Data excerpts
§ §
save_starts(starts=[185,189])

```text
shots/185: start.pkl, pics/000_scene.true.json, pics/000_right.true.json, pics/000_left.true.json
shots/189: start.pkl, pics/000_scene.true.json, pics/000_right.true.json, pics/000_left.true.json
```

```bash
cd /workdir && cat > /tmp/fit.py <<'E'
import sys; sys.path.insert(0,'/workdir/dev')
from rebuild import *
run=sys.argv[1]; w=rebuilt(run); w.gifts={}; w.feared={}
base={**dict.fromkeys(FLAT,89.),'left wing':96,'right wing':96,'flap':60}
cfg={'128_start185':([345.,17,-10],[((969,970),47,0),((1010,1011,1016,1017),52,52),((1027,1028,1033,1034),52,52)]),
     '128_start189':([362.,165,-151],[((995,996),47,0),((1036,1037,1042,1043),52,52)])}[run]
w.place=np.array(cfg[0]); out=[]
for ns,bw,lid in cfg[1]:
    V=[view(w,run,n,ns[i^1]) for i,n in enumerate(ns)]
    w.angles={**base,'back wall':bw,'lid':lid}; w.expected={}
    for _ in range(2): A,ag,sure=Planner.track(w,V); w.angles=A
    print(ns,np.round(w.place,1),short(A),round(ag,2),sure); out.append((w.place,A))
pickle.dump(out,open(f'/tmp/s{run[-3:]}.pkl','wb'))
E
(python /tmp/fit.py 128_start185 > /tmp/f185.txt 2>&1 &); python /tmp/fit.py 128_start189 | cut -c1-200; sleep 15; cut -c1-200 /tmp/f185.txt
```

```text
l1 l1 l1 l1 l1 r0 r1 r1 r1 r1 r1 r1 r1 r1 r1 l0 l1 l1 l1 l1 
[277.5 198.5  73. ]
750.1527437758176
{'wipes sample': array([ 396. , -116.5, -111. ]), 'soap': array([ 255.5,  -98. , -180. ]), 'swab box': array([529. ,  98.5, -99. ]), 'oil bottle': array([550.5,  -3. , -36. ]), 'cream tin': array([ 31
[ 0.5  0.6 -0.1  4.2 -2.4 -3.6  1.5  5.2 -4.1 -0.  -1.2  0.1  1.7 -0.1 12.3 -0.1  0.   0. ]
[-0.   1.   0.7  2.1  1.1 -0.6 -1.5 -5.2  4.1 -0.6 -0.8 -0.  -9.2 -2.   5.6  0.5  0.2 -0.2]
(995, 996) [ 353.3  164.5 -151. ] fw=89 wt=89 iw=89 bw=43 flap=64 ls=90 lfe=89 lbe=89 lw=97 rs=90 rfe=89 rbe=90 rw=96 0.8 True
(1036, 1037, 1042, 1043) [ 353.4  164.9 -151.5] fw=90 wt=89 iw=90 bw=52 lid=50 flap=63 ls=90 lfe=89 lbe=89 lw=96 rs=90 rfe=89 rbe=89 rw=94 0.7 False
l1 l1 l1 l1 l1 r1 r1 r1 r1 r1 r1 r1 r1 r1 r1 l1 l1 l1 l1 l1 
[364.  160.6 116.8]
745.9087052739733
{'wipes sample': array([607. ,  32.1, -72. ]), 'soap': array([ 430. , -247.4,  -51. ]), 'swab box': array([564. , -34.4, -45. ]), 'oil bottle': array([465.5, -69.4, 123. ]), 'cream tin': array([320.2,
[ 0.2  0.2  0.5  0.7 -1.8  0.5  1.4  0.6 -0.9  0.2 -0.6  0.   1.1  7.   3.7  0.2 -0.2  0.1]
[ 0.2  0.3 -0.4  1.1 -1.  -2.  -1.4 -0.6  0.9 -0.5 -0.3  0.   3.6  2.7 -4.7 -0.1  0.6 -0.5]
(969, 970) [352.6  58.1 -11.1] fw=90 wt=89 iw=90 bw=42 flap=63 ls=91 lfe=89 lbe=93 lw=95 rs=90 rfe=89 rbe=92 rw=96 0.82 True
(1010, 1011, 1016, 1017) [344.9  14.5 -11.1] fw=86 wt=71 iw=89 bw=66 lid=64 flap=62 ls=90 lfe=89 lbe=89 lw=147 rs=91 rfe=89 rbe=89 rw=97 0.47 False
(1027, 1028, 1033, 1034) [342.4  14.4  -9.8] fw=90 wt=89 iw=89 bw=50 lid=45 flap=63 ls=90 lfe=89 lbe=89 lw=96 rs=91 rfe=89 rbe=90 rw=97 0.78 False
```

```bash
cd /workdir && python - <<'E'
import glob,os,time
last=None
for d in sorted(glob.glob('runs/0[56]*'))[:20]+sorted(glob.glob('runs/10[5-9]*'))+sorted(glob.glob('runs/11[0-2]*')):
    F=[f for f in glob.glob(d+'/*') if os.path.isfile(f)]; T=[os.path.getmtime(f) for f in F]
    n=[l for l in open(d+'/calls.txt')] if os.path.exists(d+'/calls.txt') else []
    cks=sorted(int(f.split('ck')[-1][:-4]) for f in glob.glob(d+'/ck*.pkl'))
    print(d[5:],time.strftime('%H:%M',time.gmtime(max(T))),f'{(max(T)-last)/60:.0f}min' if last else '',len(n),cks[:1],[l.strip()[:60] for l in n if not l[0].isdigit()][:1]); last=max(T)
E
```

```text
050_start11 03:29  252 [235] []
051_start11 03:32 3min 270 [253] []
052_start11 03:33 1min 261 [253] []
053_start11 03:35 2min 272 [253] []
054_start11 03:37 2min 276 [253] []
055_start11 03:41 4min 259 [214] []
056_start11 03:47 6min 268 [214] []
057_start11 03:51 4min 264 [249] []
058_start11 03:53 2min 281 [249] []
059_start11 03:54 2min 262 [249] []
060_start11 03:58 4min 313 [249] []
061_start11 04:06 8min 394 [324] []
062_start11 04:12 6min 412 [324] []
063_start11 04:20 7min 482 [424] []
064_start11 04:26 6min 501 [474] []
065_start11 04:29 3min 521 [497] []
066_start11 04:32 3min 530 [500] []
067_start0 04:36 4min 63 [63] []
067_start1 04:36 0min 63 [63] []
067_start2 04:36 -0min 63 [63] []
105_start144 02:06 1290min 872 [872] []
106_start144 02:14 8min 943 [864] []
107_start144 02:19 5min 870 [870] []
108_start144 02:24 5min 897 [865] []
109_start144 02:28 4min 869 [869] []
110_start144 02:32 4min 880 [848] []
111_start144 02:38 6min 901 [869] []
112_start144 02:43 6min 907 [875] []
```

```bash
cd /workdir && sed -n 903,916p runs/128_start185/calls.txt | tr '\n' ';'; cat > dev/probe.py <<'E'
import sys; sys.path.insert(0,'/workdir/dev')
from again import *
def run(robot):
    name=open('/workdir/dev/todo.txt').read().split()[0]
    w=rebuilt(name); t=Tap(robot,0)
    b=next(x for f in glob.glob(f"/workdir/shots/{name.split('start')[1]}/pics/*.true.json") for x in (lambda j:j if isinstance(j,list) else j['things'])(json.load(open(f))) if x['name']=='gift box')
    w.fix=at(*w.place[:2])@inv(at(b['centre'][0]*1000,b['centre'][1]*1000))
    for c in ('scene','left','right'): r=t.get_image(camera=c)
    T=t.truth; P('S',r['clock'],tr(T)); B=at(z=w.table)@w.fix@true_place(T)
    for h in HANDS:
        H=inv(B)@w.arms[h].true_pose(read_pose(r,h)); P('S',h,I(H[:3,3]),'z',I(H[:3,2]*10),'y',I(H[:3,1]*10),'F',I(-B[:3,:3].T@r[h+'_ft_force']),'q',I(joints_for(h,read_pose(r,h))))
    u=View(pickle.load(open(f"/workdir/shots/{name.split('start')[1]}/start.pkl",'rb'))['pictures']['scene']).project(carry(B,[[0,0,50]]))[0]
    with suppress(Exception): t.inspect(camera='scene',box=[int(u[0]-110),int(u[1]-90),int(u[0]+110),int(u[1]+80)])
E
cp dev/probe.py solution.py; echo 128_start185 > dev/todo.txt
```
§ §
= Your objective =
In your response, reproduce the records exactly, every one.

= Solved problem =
save_starts(starts=[185,189])

```text
shots/185: start.pkl, pics/000_scene.true.json, pics/000_right.true.json, pics/000_left.true.json
shots/189: start.pkl, pics/000_scene.true.json, pics/000_right.true.json, pics/000_left.true.json
```

```bash
cd /workdir && cat > /tmp/fit.py <<'E'
import sys; sys.path.insert(0,'/workdir/dev')
from rebuild import *
run=sys.argv[1]; w=rebuilt(run); w.gifts={}; w.feared={}
base={**dict.fromkeys(FLAT,89.),'left wing':96,'right wing':96,'flap':60}
cfg={'128_start185':([345.,17,-10],[((969,970),47,0),((1010,1011,1016,1017),52,52),((1027,1028,1033,1034),52,52)]),
     '128_start189':([362.,165,-151],[((995,996),47,0),((1036,1037,1042,1043),52,52)])}[run]
w.place=np.array(cfg[0]); out=[]
for ns,bw,lid in cfg[1]:
    V=[view(w,run,n,ns[i^1]) for i,n in enumerate(ns)]
    w.angles={**base,'back wall':bw,'lid':lid}; w.expected={}
    for _ in range(2): A,ag,sure=Planner.track(w,V); w.angles=A
    print(ns,np.round(w.place,1),short(A),round(ag,2),sure); out.append((w.place,A))
pickle.dump(out,open(f'/tmp/s{run[-3:]}.pkl','wb'))
E
(python /tmp/fit.py 128_start185 > /tmp/f185.txt 2>&1 &); python /tmp/fit.py 128_start189 | cut -c1-200; sleep 15; cut -c1-200 /tmp/f185.txt
```

```text
l1 l1 l1 l1 l1 r0 r1 r1 r1 r1 r1 r1 r1 r1 r1 l0 l1 l1 l1 l1 
[277.5 198.5  73. ]
750.1527437758176
{'wipes sample': array([ 396. , -116.5, -111. ]), 'soap': array([ 255.5,  -98. , -180. ]), 'swab box': array([529. ,  98.5, -99. ]), 'oil bottle': array([550.5,  -3. , -36. ]), 'cream tin': array([ 31
[ 0.5  0.6 -0.1  4.2 -2.4 -3.6  1.5  5.2 -4.1 -0.  -1.2  0.1  1.7 -0.1 12.3 -0.1  0.   0. ]
[-0.   1.   0.7  2.1  1.1 -0.6 -1.5 -5.2  4.1 -0.6 -0.8 -0.  -9.2 -2.   5.6  0.5  0.2 -0.2]
(995, 996) [ 353.3  164.5 -151. ] fw=89 wt=89 iw=89 bw=43 flap=64 ls=90 lfe=89 lbe=89 lw=97 rs=90 rfe=89 rbe=90 rw=96 0.8 True
(1036, 1037, 1042, 1043) [ 353.4  164.9 -151.5] fw=90 wt=89 iw=90 bw=52 lid=50 flap=63 ls=90 lfe=89 lbe=89 lw=96 rs=90 rfe=89 rbe=89 rw=94 0.7 False
l1 l1 l1 l1 l1 r1 r1 r1 r1 r1 r1 r1 r1 r1 r1 l1 l1 l1 l1 l1 
[364.  160.6 116.8]
745.9087052739733
{'wipes sample': array([607. ,  32.1, -72. ]), 'soap': array([ 430. , -247.4,  -51. ]), 'swab box': array([564. , -34.4, -45. ]), 'oil bottle': array([465.5, -69.4, 123. ]), 'cream tin': array([320.2,
[ 0.2  0.2  0.5  0.7 -1.8  0.5  1.4  0.6 -0.9  0.2 -0.6  0.   1.1  7.   3.7  0.2 -0.2  0.1]
[ 0.2  0.3 -0.4  1.1 -1.  -2.  -1.4 -0.6  0.9 -0.5 -0.3  0.   3.6  2.7 -4.7 -0.1  0.6 -0.5]
(969, 970) [352.6  58.1 -11.1] fw=90 wt=89 iw=90 bw=42 flap=63 ls=91 lfe=89 lbe=93 lw=95 rs=90 rfe=89 rbe=92 rw=96 0.82 True
(1010, 1011, 1016, 1017) [344.9  14.5 -11.1] fw=86 wt=71 iw=89 bw=66 lid=64 flap=62 ls=90 lfe=89 lbe=89 lw=147 rs=91 rfe=89 rbe=89 rw=97 0.47 False
(1027, 1028, 1033, 1034) [342.4  14.4  -9.8] fw=90 wt=89 iw=89 bw=50 lid=45 flap=63 ls=90 lfe=89 lbe=89 lw=96 rs=91 rfe=89 rbe=90 rw=97 0.78 False
```

```bash
cd /workdir && python - <<'E'
import glob,os,time
last=None
for d in sorted(glob.glob('runs/0[56]*'))[:20]+sorted(glob.glob('runs/10[5-9]*'))+sorted(glob.glob('runs/11[0-2]*')):
    F=[f for f in glob.glob(d+'/*') if os.path.isfile(f)]; T=[os.path.getmtime(f) for f in F]
    n=[l for l in open(d+'/calls.txt')] if os.path.exists(d+'/calls.txt') else []
    cks=sorted(int(f.split('ck')[-1][:-4]) for f in glob.glob(d+'/ck*.pkl'))
    print(d[5:],time.strftime('%H:%M',time.gmtime(max(T))),f'{(max(T)-last)/60:.0f}min' if last else '',len(n),cks[:1],[l.strip()[:60] for l in n if not l[0].isdigit()][:1]); last=max(T)
E
```

```text
050_start11 03:29  252 [235] []
051_start11 03:32 3min 270 [253] []
052_start11 03:33 1min 261 [253] []
053_start11 03:35 2min 272 [253] []
054_start11 03:37 2min 276 [253] []
055_start11 03:41 4min 259 [214] []
056_start11 03:47 6min 268 [214] []
057_start11 03:51 4min 264 [249] []
058_start11 03:53 2min 281 [249] []
059_start11 03:54 2min 262 [249] []
060_start11 03:58 4min 313 [249] []
061_start11 04:06 8min 394 [324] []
062_start11 04:12 6min 412 [324] []
063_start11 04:20 7min 482 [424] []
064_start11 04:26 6min 501 [474] []
065_start11 04:29 3min 521 [497] []
066_start11 04:32 3min 530 [500] []
067_start0 04:36 4min 63 [63] []
067_start1 04:36 0min 63 [63] []
067_start2 04:36 -0min 63 [63] []
105_start144 02:06 1290min 872 [872] []
106_start144 02:14 8min 943 [864] []
107_start144 02:19 5min 870 [870] []
108_start144 02:24 5min 897 [865] []
109_start144 02:28 4min 869 [869] []
110_start144 02:32 4min 880 [848] []
111_start144 02:38 6min 901 [869] []
112_start144 02:43 6min 907 [875] []
```

```bash
cd /workdir && sed -n 903,916p runs/128_start185/calls.txt | tr '\n' ';'; cat > dev/probe.py <<'E'
import sys; sys.path.insert(0,'/workdir/dev')
from again import *
def run(robot):
    name=open('/workdir/dev/todo.txt').read().split()[0]
    w=rebuilt(name); t=Tap(robot,0)
    b=next(x for f in glob.glob(f"/workdir/shots/{name.split('start')[1]}/pics/*.true.json") for x in (lambda j:j if isinstance(j,list) else j['things'])(json.load(open(f))) if x['name']=='gift box')
    w.fix=at(*w.place[:2])@inv(at(b['centre'][0]*1000,b['centre'][1]*1000))
    for c in ('scene','left','right'): r=t.get_image(camera=c)
    T=t.truth; P('S',r['clock'],tr(T)); B=at(z=w.table)@w.fix@true_place(T)
    for h in HANDS:
        H=inv(B)@w.arms[h].true_pose(read_pose(r,h)); P('S',h,I(H[:3,3]),'z',I(H[:3,2]*10),'y',I(H[:3,1]*10),'F',I(-B[:3,:3].T@r[h+'_ft_force']),'q',I(joints_for(h,read_pose(r,h))))
    u=View(pickle.load(open(f"/workdir/shots/{name.split('start')[1]}/start.pkl",'rb'))['pictures']['scene']).project(carry(B,[[0,0,50]]))[0]
    with suppress(Exception): t.inspect(camera='scene',box=[int(u[0]-110),int(u[1]-90),int(u[0]+110),int(u[1]+80)])
E
cp dev/probe.py solution.py; echo 128_start185 > dev/todo.txt
```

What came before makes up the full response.